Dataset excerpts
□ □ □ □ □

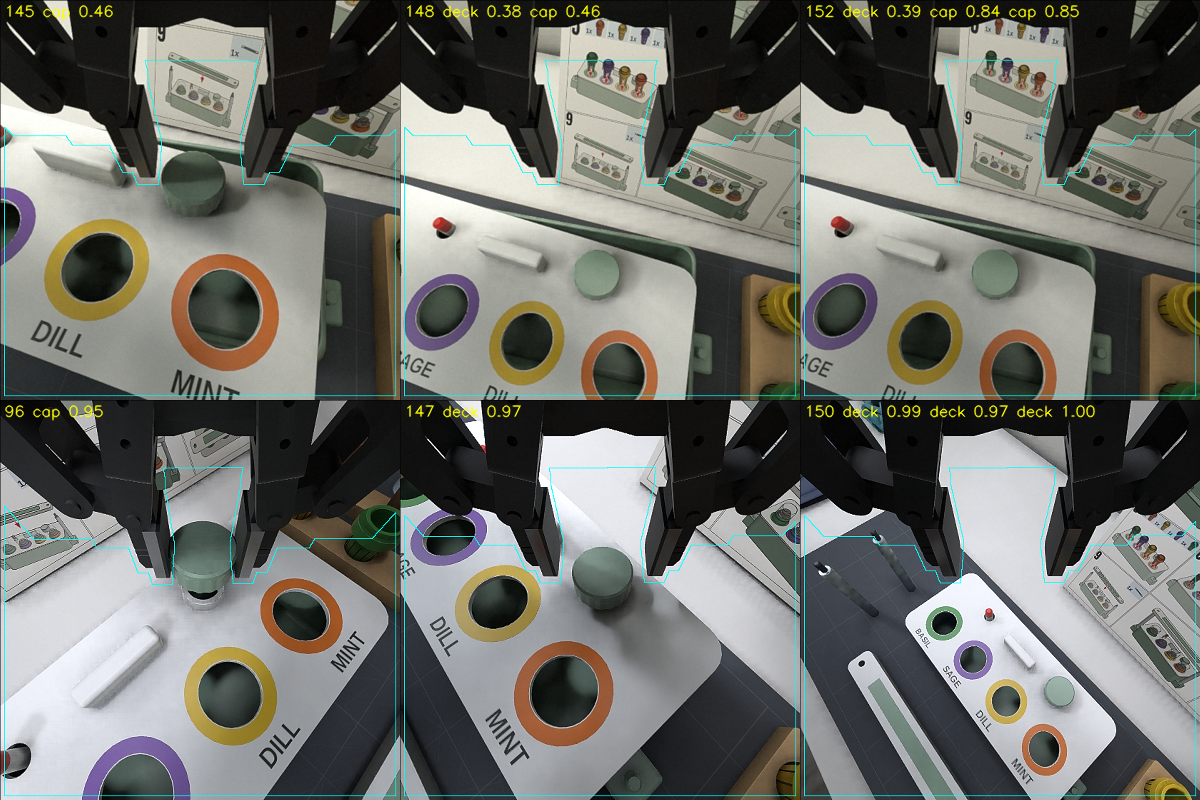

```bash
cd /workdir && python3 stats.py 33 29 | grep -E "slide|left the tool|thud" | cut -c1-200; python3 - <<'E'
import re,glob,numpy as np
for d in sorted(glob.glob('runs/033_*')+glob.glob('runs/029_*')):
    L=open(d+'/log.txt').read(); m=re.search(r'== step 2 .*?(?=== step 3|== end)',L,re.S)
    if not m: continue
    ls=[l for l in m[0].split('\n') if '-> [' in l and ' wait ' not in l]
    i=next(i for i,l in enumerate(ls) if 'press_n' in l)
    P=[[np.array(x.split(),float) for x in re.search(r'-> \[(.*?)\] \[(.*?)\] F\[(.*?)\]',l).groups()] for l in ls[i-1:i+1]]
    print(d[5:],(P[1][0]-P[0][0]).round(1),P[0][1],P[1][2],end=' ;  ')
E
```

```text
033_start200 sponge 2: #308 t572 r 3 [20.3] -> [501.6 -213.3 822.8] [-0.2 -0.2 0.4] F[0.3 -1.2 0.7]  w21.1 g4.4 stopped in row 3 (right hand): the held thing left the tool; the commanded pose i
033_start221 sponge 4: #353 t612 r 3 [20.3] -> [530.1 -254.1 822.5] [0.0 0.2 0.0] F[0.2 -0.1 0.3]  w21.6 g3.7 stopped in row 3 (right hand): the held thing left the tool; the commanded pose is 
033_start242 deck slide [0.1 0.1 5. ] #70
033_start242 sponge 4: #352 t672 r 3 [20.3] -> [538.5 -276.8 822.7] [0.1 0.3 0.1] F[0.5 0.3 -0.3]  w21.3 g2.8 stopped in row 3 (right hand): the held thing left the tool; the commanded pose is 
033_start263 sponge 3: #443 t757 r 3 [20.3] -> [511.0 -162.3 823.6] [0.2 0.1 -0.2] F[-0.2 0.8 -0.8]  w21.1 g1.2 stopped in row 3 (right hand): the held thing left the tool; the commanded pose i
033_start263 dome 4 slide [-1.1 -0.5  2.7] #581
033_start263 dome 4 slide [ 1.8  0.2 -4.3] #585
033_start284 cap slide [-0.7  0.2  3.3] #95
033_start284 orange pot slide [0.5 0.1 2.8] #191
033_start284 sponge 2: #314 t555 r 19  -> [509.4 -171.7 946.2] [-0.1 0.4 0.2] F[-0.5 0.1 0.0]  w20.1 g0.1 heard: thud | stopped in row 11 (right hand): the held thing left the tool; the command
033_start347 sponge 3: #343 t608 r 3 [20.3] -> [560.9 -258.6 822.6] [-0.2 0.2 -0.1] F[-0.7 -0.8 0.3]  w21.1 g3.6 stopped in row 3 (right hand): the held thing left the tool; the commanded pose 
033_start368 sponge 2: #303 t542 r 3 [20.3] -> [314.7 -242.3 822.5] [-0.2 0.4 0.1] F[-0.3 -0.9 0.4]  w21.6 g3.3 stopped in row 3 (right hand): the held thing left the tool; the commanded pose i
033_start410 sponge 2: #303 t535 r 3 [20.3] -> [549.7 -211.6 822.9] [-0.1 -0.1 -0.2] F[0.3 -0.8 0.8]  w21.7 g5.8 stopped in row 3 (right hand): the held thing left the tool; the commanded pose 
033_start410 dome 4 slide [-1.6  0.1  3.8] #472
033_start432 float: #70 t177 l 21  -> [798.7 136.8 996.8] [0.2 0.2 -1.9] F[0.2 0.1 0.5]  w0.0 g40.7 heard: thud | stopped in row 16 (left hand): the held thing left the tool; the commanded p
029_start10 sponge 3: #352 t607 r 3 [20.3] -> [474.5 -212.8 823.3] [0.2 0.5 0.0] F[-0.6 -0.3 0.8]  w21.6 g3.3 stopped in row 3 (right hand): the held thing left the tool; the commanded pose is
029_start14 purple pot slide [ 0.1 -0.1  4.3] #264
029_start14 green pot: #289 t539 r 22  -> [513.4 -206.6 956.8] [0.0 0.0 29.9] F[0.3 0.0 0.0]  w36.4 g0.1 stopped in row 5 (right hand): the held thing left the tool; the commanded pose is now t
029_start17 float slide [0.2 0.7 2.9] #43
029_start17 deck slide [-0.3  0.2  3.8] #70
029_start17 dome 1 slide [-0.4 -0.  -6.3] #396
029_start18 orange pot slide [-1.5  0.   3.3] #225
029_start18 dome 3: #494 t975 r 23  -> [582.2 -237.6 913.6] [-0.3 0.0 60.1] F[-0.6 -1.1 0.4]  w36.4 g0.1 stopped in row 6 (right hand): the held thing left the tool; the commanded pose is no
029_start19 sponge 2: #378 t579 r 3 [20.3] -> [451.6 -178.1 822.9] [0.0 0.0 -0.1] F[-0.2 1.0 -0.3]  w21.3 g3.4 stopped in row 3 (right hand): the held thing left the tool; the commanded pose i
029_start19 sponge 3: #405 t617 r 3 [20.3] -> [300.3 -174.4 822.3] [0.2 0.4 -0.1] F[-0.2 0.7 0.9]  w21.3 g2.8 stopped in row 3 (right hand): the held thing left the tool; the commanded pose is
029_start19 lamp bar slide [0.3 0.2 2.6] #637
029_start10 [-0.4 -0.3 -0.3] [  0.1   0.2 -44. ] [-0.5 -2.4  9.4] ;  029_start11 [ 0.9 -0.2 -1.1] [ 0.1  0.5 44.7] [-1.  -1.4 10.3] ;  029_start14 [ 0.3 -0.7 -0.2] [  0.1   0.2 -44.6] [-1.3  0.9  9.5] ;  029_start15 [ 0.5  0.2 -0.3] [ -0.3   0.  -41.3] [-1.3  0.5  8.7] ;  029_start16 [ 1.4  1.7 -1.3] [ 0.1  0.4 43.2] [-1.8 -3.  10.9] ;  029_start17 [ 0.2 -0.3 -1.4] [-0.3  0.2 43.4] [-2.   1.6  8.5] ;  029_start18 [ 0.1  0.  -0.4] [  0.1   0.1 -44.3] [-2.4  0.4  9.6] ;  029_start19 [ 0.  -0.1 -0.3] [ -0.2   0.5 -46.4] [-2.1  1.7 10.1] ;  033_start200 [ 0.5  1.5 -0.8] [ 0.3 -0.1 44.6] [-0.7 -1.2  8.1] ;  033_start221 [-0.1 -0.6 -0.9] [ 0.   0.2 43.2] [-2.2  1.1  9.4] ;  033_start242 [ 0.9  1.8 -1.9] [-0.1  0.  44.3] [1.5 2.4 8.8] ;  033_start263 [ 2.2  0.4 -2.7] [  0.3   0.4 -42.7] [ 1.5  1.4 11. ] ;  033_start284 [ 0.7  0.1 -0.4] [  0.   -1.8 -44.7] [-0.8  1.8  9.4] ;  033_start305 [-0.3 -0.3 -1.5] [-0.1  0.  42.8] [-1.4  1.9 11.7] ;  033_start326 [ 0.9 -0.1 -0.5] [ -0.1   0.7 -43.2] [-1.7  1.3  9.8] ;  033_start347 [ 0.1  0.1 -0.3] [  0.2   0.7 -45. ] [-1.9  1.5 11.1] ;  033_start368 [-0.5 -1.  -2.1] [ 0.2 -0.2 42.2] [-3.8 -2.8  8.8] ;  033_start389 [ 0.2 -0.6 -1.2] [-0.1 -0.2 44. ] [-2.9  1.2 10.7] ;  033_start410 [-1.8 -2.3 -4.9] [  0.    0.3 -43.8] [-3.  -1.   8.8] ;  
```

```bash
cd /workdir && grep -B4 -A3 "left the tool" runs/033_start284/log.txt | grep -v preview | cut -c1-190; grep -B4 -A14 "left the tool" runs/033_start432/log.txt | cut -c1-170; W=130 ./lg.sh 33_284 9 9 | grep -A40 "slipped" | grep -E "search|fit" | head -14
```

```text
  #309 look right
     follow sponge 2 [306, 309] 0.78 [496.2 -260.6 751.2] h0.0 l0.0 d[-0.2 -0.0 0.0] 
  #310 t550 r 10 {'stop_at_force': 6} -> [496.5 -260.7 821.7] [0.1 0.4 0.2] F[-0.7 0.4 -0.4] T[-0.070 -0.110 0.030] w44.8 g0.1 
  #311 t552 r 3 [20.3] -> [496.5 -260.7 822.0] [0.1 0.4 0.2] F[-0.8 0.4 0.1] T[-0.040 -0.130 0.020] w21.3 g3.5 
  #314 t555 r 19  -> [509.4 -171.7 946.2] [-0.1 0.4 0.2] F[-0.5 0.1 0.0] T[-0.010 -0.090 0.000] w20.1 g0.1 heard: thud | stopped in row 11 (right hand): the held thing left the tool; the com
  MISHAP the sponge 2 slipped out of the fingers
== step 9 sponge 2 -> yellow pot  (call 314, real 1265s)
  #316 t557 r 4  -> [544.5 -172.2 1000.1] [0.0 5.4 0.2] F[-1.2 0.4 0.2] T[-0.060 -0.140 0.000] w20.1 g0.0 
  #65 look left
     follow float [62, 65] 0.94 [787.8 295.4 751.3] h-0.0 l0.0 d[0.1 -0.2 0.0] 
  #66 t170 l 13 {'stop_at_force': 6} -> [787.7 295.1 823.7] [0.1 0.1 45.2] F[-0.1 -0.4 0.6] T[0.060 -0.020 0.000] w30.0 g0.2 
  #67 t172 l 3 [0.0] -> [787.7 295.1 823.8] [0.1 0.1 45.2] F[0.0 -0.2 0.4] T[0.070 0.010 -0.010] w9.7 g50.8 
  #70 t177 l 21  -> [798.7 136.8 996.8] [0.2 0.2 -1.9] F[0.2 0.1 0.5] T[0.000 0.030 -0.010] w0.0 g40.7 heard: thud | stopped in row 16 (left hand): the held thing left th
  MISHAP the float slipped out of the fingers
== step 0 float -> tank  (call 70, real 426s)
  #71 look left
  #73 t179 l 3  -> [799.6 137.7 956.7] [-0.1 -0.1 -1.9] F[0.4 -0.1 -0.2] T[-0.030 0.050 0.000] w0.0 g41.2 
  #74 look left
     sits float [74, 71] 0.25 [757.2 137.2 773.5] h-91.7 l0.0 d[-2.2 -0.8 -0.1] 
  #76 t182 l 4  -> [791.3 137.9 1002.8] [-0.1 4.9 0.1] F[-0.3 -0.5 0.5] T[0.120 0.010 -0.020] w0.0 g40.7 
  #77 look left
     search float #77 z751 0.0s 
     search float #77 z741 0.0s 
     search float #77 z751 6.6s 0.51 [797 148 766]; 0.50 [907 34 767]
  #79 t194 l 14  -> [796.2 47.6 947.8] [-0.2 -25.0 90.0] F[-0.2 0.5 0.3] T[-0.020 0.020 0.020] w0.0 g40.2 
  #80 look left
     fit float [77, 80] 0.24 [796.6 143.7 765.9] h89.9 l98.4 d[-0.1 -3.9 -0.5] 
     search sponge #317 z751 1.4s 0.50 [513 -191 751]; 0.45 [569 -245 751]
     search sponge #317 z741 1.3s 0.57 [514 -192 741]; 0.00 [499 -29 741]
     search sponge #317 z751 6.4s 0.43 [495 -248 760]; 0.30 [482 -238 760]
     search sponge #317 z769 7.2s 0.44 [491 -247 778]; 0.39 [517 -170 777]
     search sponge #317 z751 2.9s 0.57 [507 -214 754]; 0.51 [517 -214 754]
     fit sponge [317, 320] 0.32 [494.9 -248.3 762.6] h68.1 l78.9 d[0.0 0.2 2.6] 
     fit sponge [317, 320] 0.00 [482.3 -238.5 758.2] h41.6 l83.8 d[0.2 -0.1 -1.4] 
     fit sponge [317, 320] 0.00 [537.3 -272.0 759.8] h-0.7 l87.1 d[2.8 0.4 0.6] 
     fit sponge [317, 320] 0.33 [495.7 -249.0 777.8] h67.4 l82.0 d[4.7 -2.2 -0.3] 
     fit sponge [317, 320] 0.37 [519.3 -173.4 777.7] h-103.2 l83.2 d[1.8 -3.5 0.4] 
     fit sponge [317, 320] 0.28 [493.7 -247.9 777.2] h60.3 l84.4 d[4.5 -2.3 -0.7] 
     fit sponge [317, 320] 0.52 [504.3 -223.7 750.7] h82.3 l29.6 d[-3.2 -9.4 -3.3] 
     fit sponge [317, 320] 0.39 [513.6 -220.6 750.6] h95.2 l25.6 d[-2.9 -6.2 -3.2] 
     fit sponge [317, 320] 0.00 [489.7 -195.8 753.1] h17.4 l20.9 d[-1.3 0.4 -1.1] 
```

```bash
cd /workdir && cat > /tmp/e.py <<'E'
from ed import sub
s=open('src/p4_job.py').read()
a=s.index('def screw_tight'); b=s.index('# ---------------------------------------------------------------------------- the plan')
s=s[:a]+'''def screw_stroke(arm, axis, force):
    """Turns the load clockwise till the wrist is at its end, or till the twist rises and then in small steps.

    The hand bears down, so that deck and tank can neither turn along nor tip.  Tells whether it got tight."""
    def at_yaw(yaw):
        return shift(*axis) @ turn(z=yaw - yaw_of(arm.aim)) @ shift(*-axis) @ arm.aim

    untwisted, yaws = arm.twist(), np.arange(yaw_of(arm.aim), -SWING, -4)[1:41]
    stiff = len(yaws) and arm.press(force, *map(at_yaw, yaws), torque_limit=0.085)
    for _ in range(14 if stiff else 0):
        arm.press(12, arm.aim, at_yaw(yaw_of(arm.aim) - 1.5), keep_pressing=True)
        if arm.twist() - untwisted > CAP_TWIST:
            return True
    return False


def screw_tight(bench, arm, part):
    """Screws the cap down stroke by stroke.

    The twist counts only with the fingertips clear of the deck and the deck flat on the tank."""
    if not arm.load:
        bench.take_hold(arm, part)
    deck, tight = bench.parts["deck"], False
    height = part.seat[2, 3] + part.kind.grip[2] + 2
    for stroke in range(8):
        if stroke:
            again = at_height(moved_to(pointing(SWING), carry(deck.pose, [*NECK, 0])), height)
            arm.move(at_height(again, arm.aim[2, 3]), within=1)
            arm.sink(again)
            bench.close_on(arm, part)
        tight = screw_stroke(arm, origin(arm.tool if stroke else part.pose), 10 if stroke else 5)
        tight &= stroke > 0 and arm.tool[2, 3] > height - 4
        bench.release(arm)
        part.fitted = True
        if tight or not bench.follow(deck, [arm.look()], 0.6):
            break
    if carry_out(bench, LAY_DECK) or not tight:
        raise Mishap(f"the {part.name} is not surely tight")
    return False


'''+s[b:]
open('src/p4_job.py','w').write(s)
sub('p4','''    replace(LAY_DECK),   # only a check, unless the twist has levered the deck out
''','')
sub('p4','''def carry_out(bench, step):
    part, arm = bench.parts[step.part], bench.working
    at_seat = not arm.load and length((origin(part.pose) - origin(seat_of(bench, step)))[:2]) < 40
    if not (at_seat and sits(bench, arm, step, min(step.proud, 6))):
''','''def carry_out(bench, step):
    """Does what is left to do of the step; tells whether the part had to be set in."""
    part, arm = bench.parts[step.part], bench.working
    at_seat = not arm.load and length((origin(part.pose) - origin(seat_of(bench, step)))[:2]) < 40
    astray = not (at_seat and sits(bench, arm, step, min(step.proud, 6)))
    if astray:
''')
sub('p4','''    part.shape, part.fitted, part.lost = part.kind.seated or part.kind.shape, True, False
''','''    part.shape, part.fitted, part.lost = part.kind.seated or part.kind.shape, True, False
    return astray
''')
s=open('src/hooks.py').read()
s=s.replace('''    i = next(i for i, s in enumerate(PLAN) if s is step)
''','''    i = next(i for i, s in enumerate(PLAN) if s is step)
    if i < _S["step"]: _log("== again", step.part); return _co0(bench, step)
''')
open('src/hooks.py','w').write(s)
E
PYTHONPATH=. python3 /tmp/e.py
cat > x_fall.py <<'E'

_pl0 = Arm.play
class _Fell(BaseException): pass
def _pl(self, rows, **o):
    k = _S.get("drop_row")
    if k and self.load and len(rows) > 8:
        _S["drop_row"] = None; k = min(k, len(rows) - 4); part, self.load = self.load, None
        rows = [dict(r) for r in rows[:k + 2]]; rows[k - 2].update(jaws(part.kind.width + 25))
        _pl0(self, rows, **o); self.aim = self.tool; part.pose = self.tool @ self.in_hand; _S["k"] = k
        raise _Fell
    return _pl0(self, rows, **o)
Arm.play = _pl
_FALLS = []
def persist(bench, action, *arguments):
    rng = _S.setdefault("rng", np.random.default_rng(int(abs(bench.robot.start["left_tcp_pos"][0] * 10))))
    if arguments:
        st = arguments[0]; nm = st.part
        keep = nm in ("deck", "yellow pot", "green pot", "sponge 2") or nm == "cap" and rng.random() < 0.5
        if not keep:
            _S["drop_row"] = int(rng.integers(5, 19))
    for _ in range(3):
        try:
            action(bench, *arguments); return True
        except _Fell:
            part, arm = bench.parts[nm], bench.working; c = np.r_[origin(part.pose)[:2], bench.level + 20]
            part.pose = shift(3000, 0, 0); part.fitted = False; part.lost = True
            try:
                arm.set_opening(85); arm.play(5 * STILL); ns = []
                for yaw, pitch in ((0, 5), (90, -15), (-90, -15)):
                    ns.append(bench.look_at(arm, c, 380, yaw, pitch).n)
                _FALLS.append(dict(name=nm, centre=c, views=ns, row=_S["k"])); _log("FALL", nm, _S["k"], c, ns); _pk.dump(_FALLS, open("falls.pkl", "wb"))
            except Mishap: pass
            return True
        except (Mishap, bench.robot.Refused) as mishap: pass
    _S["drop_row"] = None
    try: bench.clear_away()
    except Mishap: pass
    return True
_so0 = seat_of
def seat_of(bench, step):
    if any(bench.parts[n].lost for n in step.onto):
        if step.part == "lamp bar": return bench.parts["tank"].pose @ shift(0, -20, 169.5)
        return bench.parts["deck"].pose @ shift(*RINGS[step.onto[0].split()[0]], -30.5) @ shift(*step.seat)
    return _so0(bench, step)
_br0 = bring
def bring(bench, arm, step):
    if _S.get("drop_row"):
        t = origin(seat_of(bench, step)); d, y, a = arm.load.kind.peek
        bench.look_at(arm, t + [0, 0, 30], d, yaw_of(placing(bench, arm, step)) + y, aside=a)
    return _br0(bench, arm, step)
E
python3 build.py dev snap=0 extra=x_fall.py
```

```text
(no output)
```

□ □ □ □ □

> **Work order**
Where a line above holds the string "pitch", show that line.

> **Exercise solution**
                for yaw, pitch in ((0, 5), (90, -15), (-90, -15)):
                    ns.append(bench.look_at(arm, c, 380, yaw, pitch).n)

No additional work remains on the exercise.